Роман застыл, стоило упомянуть о ней. Его кулаки сжались, а серые глаза вмиг потемнели. Я тут же пожалела о своем вопросе. Мне и самой было неприятно вспоминать нашу с ней встречу.
— Не волнуйся. Если эта особа и появиться, то я найду на нее управу.
Надеюсь. А то кто знает, на какие еще козни способна обиженная и злая женщина. Я то уж точно не хочу этого узнавать, мне своих проблем хватает с головой.
Мы вернулись на праздник как раз к десерту. Диканова я не наблюдала. Отца и Энтони тоже. Кира снова была предоставлена сама себе.
— Видишь, — заметил Измайлов, обнимая меня сзади, — наше отсутствие абсолютно никого не напрягает. — Нужно было остаться.
— Ага, — рассеянно ответила я, ища среди гостей глазами Энтони и маму.
Что если Энтони заподозрил неладное? Приревновал? Почему из троих здесь нет? Зачем вообще было устраивать эту показуху? Для кого? Все! Надоело! Хватит.
— Ром, давай уйдем. Поедем ко мне.
— Ты же не хотела.
— А теперь хочу.
Все случилось внезапно. Раздался выстрел, заставивший всех замереть, после чего из дома выскочила мама. От ее окровавленного платья у меня чуть сердце не остановилось. Я знала — у отца в кабинете хранился пистолет. Имелось и разрешение на него. Только он всегда был спрятан в надежном месте. Папа приобрел его, как он выразился на всякий пожарный и редко доставал, не было необходимости. Что такое могло заставить его воспользоваться им?

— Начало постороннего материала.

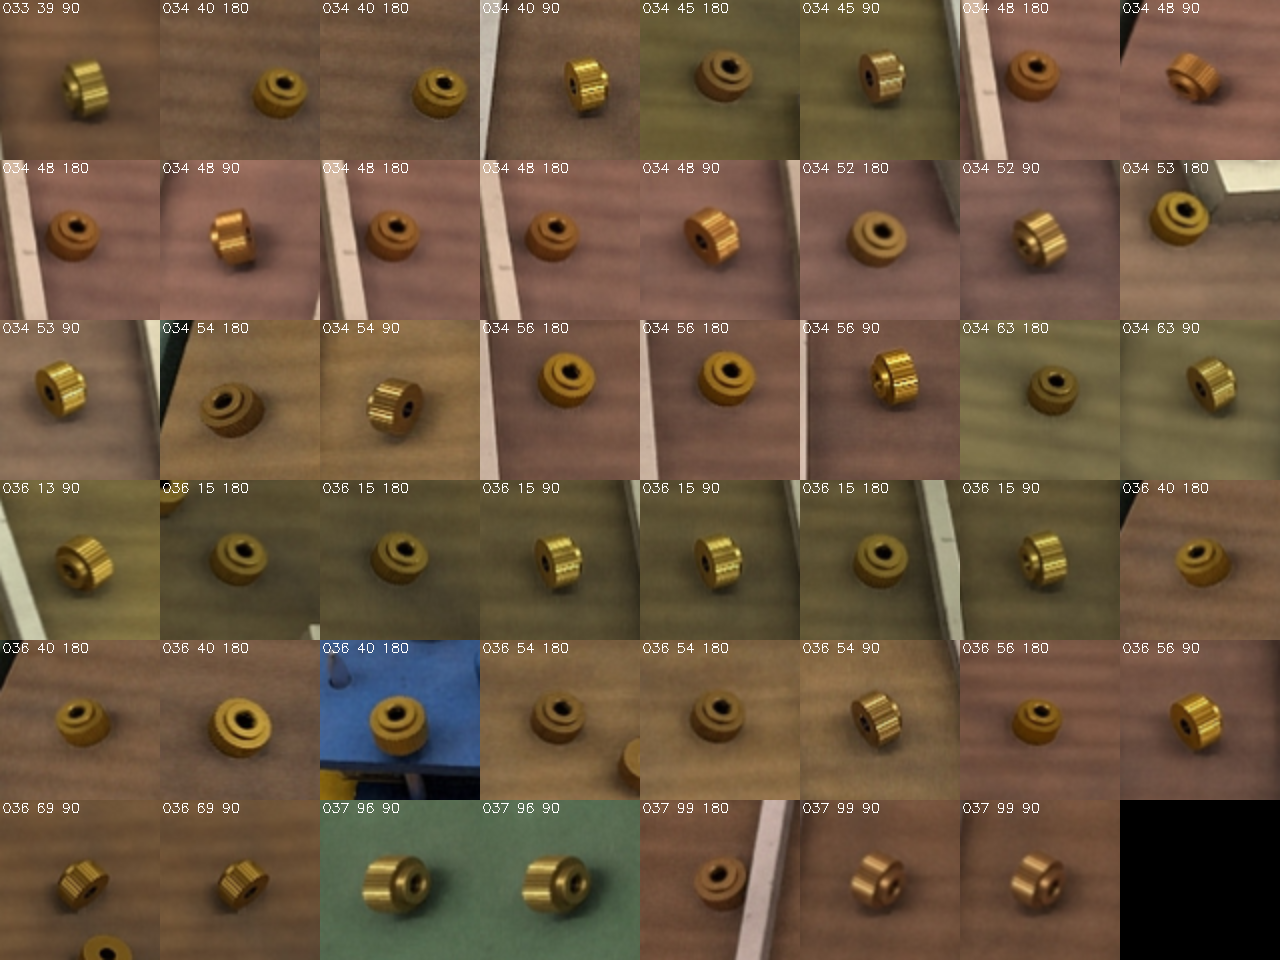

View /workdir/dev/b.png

— Он убил его!!! — заорала мама, хватаясь за голову. — Он убил Олега!
Поднялась паника, а Кира и вовсе схватилась за живот и упала прямо на землю. Я не знаю, как мне вообще удалось пошевелиться, сбросить страшное оцепенение. Дышать и то стало трудно. В ушах стоял такой шум, что я закрыла их ладонями, всего на секунду, после чего бросилась к Кире.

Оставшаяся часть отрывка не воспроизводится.